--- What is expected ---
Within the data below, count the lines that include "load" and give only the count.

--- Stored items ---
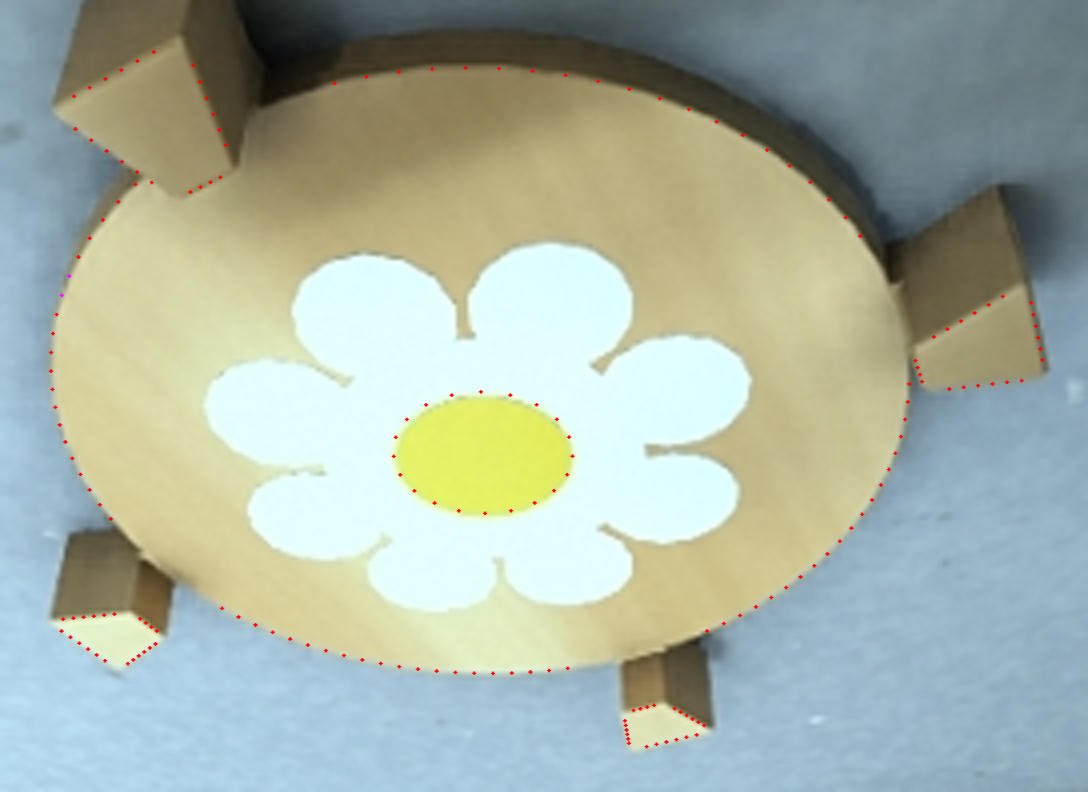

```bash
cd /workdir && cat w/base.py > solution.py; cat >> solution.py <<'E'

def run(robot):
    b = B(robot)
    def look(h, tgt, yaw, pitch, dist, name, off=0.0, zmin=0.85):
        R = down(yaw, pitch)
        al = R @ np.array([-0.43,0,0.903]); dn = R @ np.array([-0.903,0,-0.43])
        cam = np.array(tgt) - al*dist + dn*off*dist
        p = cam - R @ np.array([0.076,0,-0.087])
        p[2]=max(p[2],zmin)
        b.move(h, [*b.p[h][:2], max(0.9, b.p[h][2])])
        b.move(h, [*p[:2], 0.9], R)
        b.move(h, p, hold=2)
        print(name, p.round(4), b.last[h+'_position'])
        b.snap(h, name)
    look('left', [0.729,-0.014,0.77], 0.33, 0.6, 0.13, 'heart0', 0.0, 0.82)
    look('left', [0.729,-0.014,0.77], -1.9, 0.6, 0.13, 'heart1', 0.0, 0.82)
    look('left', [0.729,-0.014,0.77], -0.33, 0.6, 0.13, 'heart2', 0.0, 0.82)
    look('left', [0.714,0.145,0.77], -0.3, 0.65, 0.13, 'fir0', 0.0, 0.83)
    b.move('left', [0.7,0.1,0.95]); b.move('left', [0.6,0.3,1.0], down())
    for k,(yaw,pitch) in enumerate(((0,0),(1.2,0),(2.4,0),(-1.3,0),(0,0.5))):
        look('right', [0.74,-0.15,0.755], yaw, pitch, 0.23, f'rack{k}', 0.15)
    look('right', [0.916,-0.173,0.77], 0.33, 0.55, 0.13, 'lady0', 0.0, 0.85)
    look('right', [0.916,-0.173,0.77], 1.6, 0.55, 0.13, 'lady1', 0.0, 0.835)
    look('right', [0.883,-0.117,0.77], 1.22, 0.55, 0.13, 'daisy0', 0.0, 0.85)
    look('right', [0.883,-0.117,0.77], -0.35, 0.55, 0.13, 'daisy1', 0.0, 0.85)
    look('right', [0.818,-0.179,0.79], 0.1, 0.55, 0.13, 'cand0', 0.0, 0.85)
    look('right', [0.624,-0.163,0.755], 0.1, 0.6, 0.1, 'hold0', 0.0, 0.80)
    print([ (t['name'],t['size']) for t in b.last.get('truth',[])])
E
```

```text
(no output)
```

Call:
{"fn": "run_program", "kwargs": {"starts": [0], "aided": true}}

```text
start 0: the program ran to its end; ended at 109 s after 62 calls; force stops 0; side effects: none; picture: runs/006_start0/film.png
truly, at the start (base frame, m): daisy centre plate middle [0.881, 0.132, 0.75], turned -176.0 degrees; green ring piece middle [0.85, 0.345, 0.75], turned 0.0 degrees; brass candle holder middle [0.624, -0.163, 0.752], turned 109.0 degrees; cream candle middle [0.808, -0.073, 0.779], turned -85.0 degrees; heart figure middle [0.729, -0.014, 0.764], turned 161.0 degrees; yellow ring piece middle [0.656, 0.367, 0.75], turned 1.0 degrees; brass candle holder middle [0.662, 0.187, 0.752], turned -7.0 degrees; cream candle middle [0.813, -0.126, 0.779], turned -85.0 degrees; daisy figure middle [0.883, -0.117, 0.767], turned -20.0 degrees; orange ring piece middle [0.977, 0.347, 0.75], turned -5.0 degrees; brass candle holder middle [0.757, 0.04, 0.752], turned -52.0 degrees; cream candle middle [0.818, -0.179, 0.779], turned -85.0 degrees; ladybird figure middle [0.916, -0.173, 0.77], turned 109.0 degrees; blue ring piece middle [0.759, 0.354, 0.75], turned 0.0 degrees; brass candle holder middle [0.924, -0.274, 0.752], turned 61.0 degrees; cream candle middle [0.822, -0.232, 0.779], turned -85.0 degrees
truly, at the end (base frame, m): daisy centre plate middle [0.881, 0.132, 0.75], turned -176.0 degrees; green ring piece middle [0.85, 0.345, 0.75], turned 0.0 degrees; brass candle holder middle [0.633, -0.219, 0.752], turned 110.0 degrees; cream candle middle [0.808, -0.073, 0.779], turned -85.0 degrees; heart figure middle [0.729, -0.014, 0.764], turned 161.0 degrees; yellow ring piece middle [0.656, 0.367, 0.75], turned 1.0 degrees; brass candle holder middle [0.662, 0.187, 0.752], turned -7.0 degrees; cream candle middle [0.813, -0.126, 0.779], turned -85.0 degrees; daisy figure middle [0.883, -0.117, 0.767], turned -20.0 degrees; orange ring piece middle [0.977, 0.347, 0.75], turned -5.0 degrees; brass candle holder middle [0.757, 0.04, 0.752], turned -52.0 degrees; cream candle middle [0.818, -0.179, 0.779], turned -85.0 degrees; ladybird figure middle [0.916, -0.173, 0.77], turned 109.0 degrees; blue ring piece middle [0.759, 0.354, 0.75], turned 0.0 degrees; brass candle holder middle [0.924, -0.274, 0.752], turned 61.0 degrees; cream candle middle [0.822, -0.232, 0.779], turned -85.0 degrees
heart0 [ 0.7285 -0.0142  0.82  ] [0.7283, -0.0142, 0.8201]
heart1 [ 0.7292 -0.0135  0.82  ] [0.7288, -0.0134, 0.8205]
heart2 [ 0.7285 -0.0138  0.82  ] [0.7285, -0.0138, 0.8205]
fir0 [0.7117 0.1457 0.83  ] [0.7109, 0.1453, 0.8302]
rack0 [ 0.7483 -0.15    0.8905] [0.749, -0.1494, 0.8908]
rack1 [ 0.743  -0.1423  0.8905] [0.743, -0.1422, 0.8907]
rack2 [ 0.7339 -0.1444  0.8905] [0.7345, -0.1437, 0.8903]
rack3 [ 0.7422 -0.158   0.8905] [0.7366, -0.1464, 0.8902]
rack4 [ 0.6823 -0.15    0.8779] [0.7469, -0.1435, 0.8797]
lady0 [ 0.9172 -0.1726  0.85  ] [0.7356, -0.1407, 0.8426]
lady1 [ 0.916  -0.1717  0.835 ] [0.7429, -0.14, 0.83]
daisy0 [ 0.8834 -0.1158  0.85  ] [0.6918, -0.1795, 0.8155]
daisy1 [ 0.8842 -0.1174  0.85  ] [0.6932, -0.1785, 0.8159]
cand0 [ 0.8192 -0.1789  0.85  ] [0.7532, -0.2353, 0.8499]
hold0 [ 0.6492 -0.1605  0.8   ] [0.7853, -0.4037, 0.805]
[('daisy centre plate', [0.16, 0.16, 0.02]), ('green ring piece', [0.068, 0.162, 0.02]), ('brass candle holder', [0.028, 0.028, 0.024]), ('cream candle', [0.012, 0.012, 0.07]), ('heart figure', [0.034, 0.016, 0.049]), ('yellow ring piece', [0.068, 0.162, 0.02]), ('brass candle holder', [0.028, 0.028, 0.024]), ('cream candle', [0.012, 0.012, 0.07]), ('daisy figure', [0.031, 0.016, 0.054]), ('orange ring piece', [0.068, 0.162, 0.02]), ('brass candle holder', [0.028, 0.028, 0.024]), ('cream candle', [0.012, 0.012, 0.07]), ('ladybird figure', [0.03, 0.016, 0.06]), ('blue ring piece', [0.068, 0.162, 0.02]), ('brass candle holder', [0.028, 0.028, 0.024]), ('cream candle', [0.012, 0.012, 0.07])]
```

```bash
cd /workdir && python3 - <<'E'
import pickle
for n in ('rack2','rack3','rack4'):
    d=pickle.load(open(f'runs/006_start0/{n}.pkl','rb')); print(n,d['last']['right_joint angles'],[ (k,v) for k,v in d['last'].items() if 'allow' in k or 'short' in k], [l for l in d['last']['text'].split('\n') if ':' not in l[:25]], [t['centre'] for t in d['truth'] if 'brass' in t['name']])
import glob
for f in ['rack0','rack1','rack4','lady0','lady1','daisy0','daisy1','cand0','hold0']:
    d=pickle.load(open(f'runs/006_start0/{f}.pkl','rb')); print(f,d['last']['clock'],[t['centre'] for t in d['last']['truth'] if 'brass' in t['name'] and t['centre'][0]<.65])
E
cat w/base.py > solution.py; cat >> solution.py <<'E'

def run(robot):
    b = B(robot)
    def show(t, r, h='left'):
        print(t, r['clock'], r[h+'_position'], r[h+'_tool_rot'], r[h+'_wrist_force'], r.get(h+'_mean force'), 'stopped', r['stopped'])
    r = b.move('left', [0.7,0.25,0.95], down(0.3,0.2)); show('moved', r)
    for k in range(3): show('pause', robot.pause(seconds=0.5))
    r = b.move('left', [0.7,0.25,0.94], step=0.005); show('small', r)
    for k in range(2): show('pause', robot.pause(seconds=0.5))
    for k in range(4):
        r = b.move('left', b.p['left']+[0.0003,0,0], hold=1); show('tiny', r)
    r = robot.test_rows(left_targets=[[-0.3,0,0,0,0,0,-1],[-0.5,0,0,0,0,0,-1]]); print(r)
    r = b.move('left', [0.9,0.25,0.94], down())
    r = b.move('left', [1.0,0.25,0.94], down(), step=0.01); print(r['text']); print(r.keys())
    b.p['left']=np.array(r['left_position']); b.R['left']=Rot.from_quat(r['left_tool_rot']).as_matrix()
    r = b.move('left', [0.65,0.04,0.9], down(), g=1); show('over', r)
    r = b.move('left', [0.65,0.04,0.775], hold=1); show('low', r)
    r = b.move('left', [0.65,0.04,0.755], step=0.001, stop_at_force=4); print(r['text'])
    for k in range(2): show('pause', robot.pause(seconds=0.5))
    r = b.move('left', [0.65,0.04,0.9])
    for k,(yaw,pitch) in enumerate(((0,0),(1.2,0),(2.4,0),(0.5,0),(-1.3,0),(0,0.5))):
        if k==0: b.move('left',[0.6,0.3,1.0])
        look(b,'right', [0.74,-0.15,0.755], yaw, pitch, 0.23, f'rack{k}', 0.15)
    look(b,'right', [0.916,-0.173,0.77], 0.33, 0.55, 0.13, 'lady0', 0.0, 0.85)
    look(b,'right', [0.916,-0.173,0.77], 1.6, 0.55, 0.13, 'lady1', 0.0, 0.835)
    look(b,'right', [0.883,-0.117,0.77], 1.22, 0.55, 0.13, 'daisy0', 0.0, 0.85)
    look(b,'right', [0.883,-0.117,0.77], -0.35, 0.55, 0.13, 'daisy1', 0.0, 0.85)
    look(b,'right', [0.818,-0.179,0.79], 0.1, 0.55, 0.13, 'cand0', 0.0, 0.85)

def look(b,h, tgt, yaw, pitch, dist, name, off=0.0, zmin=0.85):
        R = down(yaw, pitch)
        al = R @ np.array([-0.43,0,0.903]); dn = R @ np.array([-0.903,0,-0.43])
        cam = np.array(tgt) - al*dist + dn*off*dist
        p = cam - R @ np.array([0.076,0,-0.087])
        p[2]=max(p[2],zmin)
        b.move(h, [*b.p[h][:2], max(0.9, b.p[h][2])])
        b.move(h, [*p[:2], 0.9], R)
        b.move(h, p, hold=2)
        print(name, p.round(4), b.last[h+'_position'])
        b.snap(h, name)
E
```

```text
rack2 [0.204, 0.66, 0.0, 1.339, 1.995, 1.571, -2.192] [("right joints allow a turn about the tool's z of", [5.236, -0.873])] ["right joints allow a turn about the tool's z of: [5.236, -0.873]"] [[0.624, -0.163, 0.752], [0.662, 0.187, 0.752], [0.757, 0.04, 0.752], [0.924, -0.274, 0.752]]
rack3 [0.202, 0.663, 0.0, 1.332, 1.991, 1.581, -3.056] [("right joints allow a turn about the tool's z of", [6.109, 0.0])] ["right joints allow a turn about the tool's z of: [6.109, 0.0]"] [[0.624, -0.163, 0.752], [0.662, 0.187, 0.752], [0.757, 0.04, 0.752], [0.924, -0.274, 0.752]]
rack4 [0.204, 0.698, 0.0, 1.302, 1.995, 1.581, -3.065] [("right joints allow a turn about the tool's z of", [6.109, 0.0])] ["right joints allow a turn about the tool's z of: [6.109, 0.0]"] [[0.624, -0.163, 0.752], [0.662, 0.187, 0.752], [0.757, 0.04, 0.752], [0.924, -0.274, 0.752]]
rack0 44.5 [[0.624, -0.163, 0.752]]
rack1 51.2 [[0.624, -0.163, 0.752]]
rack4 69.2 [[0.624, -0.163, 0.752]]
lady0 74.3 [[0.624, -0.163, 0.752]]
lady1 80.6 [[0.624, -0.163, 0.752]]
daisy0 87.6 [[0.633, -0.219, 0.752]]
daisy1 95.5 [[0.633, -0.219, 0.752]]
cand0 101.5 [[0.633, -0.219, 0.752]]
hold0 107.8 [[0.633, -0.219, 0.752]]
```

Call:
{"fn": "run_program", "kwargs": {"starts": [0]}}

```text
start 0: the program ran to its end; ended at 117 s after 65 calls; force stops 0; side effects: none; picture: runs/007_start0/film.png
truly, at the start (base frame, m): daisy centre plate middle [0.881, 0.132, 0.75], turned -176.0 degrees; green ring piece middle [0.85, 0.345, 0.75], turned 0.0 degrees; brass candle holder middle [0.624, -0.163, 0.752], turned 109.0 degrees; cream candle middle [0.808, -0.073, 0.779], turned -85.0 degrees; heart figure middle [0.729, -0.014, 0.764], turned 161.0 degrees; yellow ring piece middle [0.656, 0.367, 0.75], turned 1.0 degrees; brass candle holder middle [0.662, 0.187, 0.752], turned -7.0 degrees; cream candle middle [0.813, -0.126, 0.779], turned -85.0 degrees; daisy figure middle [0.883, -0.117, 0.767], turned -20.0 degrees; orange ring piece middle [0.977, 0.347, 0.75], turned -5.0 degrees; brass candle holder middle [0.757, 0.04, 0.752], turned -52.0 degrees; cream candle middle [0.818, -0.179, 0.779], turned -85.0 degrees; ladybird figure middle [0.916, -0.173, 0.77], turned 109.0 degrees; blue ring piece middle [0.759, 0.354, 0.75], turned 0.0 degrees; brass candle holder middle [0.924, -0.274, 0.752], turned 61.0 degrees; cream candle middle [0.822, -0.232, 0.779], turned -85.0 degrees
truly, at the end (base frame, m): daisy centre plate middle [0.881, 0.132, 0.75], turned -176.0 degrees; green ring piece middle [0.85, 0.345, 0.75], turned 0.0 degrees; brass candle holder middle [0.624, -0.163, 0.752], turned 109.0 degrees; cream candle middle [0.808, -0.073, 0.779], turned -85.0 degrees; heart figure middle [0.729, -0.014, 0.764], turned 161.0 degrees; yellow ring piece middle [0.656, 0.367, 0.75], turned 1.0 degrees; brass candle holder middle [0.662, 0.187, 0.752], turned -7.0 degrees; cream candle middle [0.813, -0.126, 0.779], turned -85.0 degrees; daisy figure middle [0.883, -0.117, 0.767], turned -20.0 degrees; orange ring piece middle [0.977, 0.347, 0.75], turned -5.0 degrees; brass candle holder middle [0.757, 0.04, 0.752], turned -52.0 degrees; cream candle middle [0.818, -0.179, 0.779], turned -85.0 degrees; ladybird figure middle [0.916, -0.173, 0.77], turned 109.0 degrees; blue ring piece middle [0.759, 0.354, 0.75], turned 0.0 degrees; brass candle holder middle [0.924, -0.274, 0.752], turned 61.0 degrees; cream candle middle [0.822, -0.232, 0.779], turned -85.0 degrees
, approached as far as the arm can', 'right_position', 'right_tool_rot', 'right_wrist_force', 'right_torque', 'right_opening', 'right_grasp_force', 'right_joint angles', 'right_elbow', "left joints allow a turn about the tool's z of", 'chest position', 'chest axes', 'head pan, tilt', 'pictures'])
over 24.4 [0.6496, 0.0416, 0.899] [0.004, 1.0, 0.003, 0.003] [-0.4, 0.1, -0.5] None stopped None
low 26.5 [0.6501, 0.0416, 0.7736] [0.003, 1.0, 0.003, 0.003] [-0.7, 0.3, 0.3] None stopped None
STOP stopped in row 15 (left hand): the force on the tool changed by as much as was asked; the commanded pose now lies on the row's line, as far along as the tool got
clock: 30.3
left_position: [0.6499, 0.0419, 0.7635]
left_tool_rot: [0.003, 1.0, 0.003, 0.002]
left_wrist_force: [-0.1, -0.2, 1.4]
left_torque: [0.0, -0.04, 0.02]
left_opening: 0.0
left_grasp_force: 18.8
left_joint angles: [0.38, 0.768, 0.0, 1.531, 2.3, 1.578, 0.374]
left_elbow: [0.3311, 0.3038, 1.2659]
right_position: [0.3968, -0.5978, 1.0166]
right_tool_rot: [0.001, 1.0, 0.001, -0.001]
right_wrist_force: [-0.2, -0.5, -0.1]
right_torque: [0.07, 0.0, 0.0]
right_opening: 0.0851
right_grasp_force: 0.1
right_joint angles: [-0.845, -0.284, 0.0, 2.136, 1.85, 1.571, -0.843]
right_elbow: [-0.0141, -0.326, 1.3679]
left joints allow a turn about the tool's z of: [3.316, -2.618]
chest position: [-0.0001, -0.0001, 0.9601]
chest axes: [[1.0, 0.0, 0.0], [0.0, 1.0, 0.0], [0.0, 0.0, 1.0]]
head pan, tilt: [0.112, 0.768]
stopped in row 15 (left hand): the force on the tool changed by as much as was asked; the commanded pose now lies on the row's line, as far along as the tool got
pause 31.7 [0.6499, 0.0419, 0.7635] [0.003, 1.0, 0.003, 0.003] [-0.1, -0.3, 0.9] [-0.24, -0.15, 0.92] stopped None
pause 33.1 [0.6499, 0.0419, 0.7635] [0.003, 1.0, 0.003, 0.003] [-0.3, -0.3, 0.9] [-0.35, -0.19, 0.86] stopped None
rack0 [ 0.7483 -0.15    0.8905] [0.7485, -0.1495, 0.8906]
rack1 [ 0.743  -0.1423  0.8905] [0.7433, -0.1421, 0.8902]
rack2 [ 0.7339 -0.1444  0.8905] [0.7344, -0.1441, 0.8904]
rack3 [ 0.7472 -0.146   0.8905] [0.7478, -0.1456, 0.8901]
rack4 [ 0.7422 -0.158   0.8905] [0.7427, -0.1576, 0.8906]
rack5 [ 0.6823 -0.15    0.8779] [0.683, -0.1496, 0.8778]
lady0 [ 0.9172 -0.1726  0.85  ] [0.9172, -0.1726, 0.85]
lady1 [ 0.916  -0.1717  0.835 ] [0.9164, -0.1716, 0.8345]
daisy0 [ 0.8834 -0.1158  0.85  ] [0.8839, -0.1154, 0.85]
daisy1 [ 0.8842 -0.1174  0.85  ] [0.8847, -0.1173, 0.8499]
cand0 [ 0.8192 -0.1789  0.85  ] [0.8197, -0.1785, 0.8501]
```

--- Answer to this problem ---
2